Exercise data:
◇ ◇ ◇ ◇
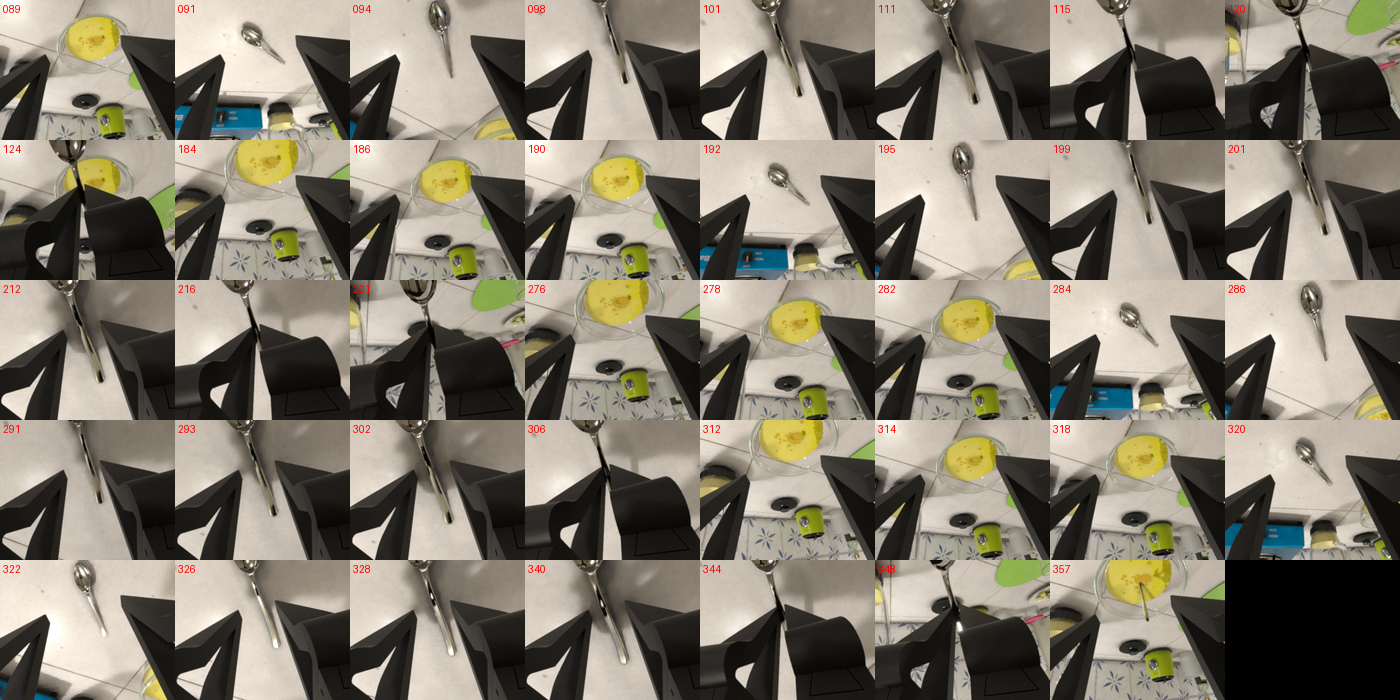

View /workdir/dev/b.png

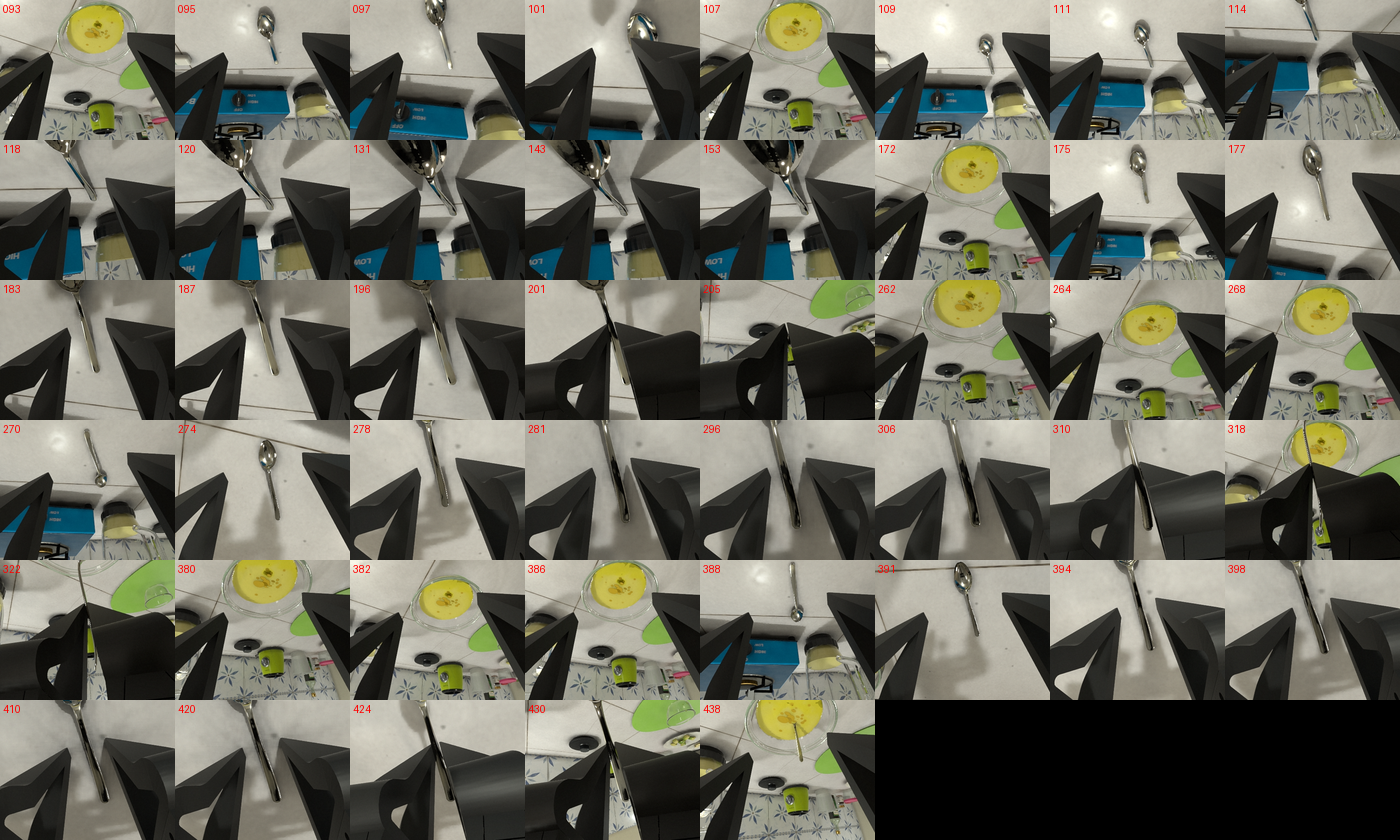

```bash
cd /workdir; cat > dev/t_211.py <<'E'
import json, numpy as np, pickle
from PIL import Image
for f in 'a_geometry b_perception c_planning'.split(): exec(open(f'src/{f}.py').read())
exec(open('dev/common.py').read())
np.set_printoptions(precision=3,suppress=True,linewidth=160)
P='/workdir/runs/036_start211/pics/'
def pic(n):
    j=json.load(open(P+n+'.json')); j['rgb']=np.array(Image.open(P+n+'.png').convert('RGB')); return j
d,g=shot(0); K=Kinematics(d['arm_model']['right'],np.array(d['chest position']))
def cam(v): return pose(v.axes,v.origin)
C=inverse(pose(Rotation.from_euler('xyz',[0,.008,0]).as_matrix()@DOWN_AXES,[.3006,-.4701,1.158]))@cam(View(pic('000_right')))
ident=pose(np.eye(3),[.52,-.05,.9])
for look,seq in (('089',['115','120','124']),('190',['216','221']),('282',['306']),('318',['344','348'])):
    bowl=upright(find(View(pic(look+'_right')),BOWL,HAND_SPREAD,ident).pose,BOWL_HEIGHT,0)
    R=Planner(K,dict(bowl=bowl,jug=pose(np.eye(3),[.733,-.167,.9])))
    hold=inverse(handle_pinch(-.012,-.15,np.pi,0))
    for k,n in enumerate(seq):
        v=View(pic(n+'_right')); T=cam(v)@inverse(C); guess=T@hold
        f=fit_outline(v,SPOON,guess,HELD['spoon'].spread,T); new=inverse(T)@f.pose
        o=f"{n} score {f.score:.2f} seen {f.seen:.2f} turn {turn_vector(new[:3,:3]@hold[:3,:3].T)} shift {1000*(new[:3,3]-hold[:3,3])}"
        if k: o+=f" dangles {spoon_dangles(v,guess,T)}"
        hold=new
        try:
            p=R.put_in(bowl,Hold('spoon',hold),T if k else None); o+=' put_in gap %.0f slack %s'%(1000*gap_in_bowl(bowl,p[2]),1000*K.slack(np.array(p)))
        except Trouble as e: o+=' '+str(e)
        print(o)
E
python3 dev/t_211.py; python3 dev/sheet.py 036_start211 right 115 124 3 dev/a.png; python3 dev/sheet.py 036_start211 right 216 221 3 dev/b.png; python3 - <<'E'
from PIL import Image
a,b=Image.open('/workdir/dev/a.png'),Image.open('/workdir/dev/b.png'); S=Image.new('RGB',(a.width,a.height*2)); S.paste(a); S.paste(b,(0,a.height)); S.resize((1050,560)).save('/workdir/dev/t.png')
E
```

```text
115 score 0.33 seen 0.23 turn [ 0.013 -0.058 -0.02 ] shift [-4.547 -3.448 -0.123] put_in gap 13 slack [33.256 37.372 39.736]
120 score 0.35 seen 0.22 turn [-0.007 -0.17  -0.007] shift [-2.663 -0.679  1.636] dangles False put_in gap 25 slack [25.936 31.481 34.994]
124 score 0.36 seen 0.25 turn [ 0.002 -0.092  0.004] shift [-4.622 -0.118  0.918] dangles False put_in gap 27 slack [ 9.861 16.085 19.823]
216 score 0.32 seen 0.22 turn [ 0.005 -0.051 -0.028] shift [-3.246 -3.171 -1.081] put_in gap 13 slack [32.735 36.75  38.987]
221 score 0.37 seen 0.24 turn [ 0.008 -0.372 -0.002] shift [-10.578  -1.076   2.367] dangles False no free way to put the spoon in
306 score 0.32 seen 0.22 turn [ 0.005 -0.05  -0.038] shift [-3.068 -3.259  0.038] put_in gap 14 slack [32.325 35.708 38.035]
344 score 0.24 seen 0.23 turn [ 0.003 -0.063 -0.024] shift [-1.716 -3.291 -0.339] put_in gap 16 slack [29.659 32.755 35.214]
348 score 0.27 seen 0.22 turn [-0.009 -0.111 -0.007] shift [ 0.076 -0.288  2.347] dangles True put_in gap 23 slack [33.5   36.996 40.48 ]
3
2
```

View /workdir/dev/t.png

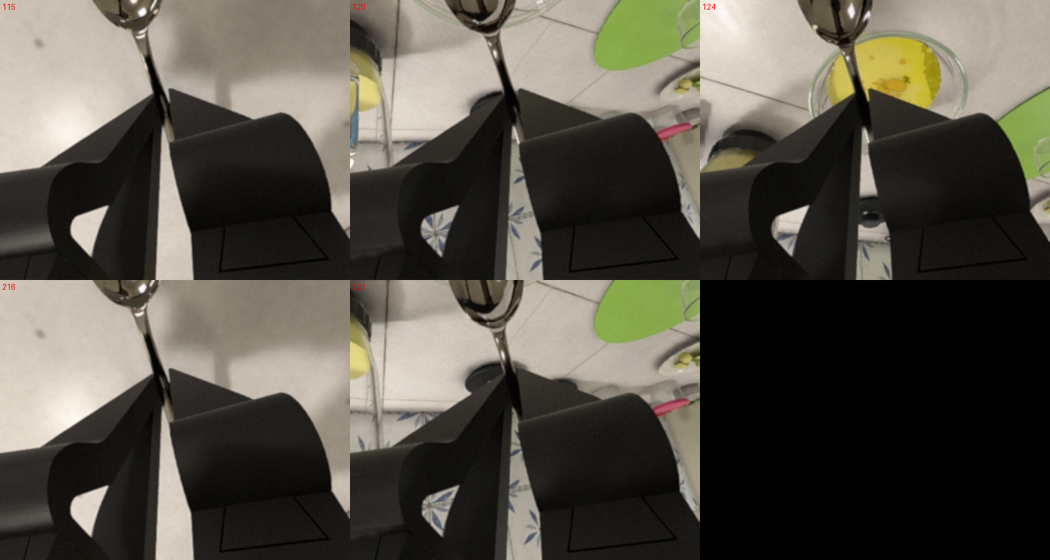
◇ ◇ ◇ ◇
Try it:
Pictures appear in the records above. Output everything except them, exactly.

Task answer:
View /workdir/dev/b.png


```bash
cd /workdir; cat > dev/t_211.py <<'E'
import json, numpy as np, pickle
from PIL import Image
for f in 'a_geometry b_perception c_planning'.split(): exec(open(f'src/{f}.py').read())
exec(open('dev/common.py').read())
np.set_printoptions(precision=3,suppress=True,linewidth=160)
P='/workdir/runs/036_start211/pics/'
def pic(n):
    j=json.load(open(P+n+'.json')); j['rgb']=np.array(Image.open(P+n+'.png').convert('RGB')); return j
d,g=shot(0); K=Kinematics(d['arm_model']['right'],np.array(d['chest position']))
def cam(v): return pose(v.axes,v.origin)
C=inverse(pose(Rotation.from_euler('xyz',[0,.008,0]).as_matrix()@DOWN_AXES,[.3006,-.4701,1.158]))@cam(View(pic('000_right')))
ident=pose(np.eye(3),[.52,-.05,.9])
for look,seq in (('089',['115','120','124']),('190',['216','221']),('282',['306']),('318',['344','348'])):
    bowl=upright(find(View(pic(look+'_right')),BOWL,HAND_SPREAD,ident).pose,BOWL_HEIGHT,0)
    R=Planner(K,dict(bowl=bowl,jug=pose(np.eye(3),[.733,-.167,.9])))
    hold=inverse(handle_pinch(-.012,-.15,np.pi,0))
    for k,n in enumerate(seq):
        v=View(pic(n+'_right')); T=cam(v)@inverse(C); guess=T@hold
        f=fit_outline(v,SPOON,guess,HELD['spoon'].spread,T); new=inverse(T)@f.pose
        o=f"{n} score {f.score:.2f} seen {f.seen:.2f} turn {turn_vector(new[:3,:3]@hold[:3,:3].T)} shift {1000*(new[:3,3]-hold[:3,3])}"
        if k: o+=f" dangles {spoon_dangles(v,guess,T)}"
        hold=new
        try:
            p=R.put_in(bowl,Hold('spoon',hold),T if k else None); o+=' put_in gap %.0f slack %s'%(1000*gap_in_bowl(bowl,p[2]),1000*K.slack(np.array(p)))
        except Trouble as e: o+=' '+str(e)
        print(o)
E
python3 dev/t_211.py; python3 dev/sheet.py 036_start211 right 115 124 3 dev/a.png; python3 dev/sheet.py 036_start211 right 216 221 3 dev/b.png; python3 - <<'E'
from PIL import Image
a,b=Image.open('/workdir/dev/a.png'),Image.open('/workdir/dev/b.png'); S=Image.new('RGB',(a.width,a.height*2)); S.paste(a); S.paste(b,(0,a.height)); S.resize((1050,560)).save('/workdir/dev/t.png')
E
```

```text
115 score 0.33 seen 0.23 turn [ 0.013 -0.058 -0.02 ] shift [-4.547 -3.448 -0.123] put_in gap 13 slack [33.256 37.372 39.736]
120 score 0.35 seen 0.22 turn [-0.007 -0.17  -0.007] shift [-2.663 -0.679  1.636] dangles False put_in gap 25 slack [25.936 31.481 34.994]
124 score 0.36 seen 0.25 turn [ 0.002 -0.092  0.004] shift [-4.622 -0.118  0.918] dangles False put_in gap 27 slack [ 9.861 16.085 19.823]
216 score 0.32 seen 0.22 turn [ 0.005 -0.051 -0.028] shift [-3.246 -3.171 -1.081] put_in gap 13 slack [32.735 36.75  38.987]
221 score 0.37 seen 0.24 turn [ 0.008 -0.372 -0.002] shift [-10.578  -1.076   2.367] dangles False no free way to put the spoon in
306 score 0.32 seen 0.22 turn [ 0.005 -0.05  -0.038] shift [-3.068 -3.259  0.038] put_in gap 14 slack [32.325 35.708 38.035]
344 score 0.24 seen 0.23 turn [ 0.003 -0.063 -0.024] shift [-1.716 -3.291 -0.339] put_in gap 16 slack [29.659 32.755 35.214]
348 score 0.27 seen 0.22 turn [-0.009 -0.111 -0.007] shift [ 0.076 -0.288  2.347] dangles True put_in gap 23 slack [33.5   36.996 40.48 ]
3
2
```

View /workdir/dev/t.png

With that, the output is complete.